This game takes advantage of a simple pattern. The basic setup involves you sitting on the ground with two treat dishes on both sides of your knees. There is a cone in front of you. The initial objective is to shape your dog to go around that cone from one side to the other. As they round the cone and approach the treat bowl on that side, place a cookie into it. The dog should eat the cookie as soon as they arrive and smoothly turn around to go around the cone to your other side, where they will collect a cookie from that bowl.


Thus you end up with a basic pattern - the dog goes from one treat bowl to the other by going around the cone in front of you. As the dog is successful, increase the amount of space between you and the cone. Now the dog must actively move away from you, interact with the obstacle, and return to your other side to collect their reward.


This is a shaping game, so the amount of handler help should be minimal - if your dog is struggling, changing your setup (I.e. moving the cone closer) is preferable. There is no verbal marker in this game, and the distance your hand travels to place the next cookie in the right bowl should be minimal.

Common Issues

The most common issue that comes up is cutting across the middle line instead of going around the cone, for example going around from left to right and cutting across from right to left. If this is not rewarded, the dog tends to then go around the cone from the side that they are now on (from left to right in our example). That gets rewarded, and many times that's all you needed to get the dog back on track.

Some dogs, however, try to continue the new pattern - cut across the middle in one direction and go around the cone in the other for their one cookie. This is not a pattern you want developing - it is crucial that the dog alternates direction with every rep. You can wait them out until they offer going around the cone in the direction they keep trying to skip, or you can make the set up easier and move the cone closer to you (half the distance).

If your dog lies down, or otherwise offers a stationary behavior, throw a reset cookie towards the line they should be traveling - when they get there and see the cone, they are likely to remember what they were doing and offer going around it again.

This is a fairly mentally intensive game, so watch your session lengths. Some dogs thrive on patterns and will go around that cone a hundred times. Other dogs will start to make deliberate mistakes when asked to do the same thing too many times in a row - ending the session or doing a different drill is better there to avoid building frustration.

Adding Variation

Once the dog understands the pattern and that they are not to cut across the middle line between you and the obstacle, you can increase the complexity of the thing they are doing in the middle. The simplest progression involves putting a jump right behind the cone - such that you are perpendicular to it. The dog then goes out, jumps a tight wrap before coming back to your other side to collect their treat. Since they are going back and forth, they are working both directions evenly.


From here your options open up. Two jumps on either side of the cone - progress to moving them further apart as the dog is successful to make two separate lines with a turn at the end. Add a tunnel to the picture - the dog will now take one jump, continue on their line to take the curved tunnel, come out from the other side to take that jump before coming back to you.

Expand that further - set up a jump grid, an element that allows your dog to turn (tunnel or cone or jump), then another jump grid on the other side.
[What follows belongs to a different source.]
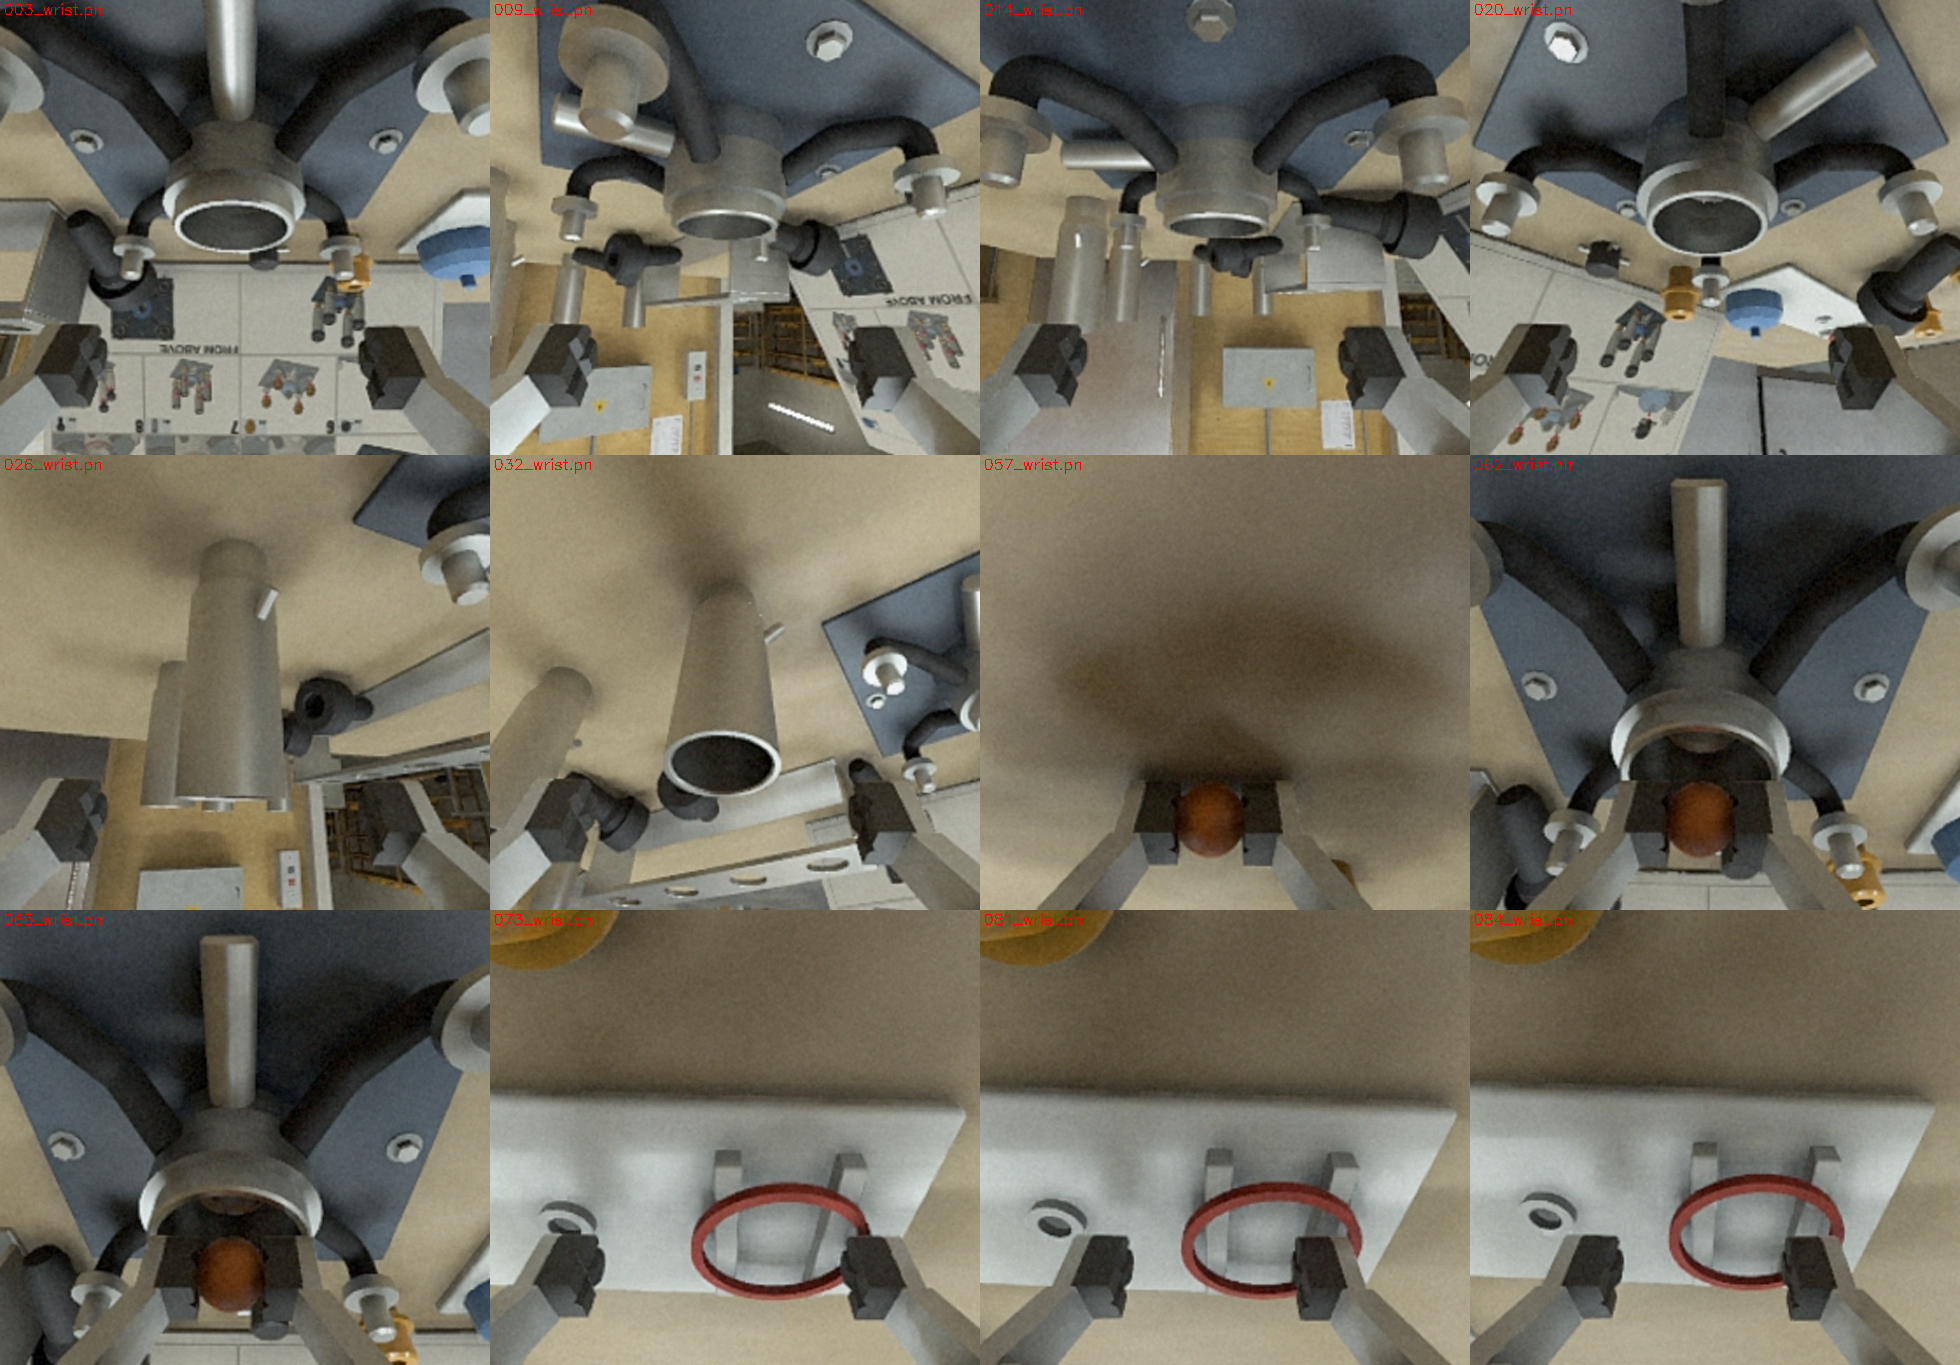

Set up weaves - or even just a single 2x2 to practice the entry. Making use of this pattern allows you to maximize the efficiency of your training.
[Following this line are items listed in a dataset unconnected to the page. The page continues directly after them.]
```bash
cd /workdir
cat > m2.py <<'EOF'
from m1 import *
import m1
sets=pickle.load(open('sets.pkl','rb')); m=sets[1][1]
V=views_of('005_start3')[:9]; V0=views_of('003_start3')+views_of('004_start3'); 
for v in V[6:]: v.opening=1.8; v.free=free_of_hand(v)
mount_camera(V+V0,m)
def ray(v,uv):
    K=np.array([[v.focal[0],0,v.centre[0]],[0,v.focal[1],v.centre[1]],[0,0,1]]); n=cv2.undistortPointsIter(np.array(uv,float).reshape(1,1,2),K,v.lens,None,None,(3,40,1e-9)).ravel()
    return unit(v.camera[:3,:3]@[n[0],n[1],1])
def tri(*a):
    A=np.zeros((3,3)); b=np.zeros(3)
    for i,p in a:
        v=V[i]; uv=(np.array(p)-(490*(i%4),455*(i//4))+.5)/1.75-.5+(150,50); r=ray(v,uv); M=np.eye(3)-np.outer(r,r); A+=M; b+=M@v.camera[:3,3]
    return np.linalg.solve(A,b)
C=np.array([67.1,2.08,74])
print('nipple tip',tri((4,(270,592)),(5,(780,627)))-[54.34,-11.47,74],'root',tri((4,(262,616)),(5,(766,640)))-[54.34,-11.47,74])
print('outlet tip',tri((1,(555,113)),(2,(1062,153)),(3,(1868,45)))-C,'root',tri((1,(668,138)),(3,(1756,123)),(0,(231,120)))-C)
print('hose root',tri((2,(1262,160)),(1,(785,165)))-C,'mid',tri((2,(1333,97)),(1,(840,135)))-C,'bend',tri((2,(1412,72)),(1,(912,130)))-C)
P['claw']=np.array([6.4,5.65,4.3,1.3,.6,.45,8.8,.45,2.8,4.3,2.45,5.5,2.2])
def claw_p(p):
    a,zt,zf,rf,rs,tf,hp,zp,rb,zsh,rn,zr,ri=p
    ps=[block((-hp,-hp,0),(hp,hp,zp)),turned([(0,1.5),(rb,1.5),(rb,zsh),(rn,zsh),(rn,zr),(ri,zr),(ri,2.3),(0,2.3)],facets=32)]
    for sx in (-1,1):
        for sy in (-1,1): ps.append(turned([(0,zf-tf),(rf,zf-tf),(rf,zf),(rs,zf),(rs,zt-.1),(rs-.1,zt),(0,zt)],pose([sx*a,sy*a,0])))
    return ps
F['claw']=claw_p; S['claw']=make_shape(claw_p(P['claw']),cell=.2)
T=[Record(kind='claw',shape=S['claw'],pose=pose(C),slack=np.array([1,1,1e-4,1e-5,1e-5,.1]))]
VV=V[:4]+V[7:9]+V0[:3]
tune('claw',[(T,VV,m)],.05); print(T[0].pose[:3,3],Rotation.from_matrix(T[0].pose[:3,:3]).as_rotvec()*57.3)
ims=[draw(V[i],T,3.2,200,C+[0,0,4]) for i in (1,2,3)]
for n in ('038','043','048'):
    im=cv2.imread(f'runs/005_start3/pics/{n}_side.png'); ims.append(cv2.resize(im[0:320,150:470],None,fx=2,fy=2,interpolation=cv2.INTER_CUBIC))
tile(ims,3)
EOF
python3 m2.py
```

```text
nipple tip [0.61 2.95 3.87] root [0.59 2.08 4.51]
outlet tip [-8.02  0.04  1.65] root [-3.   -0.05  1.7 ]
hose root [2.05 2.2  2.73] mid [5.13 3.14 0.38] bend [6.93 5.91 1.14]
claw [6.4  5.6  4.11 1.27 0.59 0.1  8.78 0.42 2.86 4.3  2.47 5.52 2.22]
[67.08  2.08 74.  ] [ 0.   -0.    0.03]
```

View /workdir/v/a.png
By taking handler motion and start line stays out of the picture and using the pattern to give your dog confidence in where to go next, you allow them to concentrate on their job of obstacle execution. By applying the pattern to longer chains of obstacles, you let your dog develop confidence in working at a distance from you. The one-obstacle variants are great for a small space, while the space-requiring grids and sequences give your dog a workout with minimal effort on your part. The back and forth nature of the pattern equalizes the number of reps done with turning in each direction, keeping your dog's muscle development balanced.
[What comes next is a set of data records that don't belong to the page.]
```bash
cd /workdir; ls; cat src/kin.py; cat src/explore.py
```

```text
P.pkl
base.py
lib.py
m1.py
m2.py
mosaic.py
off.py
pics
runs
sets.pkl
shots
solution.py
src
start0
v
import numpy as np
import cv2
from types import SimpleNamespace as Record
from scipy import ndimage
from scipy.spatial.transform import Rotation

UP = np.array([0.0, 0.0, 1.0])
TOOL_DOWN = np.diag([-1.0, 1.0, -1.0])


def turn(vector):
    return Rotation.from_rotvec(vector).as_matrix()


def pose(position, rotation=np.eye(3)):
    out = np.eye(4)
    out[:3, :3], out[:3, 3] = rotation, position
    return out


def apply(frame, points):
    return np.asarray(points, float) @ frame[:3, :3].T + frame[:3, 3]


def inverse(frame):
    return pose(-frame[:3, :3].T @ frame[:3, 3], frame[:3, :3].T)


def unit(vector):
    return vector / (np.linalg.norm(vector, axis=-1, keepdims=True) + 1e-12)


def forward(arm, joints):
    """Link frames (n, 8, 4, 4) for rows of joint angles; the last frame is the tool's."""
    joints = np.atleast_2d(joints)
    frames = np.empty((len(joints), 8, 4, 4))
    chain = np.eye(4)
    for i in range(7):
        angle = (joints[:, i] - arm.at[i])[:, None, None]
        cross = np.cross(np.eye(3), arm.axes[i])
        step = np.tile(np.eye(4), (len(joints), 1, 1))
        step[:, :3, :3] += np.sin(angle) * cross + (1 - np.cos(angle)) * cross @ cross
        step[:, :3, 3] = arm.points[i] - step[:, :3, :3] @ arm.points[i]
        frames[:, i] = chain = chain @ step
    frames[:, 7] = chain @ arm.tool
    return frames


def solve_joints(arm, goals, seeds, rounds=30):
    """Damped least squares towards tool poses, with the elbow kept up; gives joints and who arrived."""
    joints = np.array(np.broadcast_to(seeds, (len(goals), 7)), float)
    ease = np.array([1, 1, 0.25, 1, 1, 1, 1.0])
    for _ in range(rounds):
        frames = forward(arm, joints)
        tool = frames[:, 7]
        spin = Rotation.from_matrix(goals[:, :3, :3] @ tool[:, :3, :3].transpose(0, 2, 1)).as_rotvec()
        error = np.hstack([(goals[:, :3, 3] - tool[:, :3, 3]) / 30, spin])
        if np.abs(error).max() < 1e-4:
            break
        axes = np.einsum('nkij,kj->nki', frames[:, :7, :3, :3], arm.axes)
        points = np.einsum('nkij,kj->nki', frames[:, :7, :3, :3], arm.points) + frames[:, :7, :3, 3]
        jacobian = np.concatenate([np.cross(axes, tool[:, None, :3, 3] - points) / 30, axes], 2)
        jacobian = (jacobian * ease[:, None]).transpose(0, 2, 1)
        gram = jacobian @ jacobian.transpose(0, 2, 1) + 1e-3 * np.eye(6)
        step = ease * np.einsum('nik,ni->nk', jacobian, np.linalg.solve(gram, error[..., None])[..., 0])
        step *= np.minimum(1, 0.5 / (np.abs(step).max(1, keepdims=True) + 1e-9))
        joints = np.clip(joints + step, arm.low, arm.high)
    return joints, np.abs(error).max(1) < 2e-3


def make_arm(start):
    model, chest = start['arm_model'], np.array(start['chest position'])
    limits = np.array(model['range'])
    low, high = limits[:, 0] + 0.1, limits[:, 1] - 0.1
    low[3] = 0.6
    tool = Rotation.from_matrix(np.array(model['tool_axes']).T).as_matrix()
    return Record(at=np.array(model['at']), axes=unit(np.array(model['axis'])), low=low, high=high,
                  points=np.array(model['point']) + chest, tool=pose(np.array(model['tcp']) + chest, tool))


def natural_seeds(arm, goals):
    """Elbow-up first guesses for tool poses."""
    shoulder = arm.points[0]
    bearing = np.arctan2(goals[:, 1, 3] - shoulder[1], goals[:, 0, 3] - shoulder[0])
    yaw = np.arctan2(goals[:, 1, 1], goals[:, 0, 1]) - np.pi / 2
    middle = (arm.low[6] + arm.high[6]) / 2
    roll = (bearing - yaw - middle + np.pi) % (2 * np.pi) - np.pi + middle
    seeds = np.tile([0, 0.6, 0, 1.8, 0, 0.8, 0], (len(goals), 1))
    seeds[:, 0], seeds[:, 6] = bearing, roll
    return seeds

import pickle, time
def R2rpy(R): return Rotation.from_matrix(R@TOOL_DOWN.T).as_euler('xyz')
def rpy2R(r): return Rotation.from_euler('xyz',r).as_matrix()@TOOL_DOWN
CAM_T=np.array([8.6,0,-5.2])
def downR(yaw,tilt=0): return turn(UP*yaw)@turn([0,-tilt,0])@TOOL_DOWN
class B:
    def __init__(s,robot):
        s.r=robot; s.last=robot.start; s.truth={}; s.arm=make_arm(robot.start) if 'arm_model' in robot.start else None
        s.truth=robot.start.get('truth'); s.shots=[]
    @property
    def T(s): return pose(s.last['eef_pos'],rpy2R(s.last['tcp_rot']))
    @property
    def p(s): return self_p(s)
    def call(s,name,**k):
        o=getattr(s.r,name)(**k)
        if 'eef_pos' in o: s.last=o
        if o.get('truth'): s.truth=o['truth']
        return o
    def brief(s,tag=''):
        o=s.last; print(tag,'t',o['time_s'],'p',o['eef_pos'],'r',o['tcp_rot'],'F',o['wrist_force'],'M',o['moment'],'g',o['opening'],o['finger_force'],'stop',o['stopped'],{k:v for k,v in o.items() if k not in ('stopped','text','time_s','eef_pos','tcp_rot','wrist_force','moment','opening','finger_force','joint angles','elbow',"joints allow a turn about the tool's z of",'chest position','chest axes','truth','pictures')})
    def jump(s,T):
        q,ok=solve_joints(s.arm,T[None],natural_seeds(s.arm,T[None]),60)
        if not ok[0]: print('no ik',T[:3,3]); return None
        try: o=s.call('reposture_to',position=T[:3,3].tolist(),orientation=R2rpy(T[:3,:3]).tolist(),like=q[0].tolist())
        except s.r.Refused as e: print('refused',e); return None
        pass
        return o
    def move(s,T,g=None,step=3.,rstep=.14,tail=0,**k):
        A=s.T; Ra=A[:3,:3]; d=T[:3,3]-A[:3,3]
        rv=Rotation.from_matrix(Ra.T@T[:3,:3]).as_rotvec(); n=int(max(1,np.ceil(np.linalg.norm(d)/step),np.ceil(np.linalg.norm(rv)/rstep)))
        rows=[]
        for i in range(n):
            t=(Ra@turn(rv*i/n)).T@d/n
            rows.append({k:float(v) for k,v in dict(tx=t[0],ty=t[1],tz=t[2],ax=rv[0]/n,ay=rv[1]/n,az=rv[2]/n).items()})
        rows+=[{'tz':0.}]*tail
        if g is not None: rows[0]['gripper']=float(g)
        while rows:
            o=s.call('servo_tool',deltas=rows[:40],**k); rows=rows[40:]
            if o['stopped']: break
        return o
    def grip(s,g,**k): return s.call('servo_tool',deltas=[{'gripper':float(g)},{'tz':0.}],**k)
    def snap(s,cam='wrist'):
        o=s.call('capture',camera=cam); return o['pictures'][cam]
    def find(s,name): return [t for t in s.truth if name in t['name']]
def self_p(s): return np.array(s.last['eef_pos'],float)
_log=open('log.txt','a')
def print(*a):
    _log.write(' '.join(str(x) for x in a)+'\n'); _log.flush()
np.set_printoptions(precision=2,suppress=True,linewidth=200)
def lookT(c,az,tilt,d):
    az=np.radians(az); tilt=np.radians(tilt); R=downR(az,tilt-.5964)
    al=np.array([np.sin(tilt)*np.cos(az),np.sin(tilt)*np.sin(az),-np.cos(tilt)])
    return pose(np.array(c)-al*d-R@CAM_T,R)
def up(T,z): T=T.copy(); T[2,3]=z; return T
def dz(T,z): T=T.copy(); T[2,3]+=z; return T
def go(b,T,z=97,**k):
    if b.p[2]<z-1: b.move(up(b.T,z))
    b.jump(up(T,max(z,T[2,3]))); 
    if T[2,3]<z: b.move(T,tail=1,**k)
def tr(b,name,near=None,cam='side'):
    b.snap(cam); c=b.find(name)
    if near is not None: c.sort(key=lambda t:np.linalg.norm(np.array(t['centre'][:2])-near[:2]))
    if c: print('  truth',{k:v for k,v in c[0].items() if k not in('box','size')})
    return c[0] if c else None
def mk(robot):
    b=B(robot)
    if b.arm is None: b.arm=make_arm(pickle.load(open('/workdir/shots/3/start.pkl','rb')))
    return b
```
Naturally, this game must be balanced out by other drills and games that practice handler focus and prioritize speed. Unless you have a dog who naturally likes moving quickly, their speed of execution in this game is likely to be leisurely - especially in the initial stages of learning the pattern and how it applies to variations. This is a game to add to your arsenal of tools to keep your agility partner balanced between obstacle and handler focus.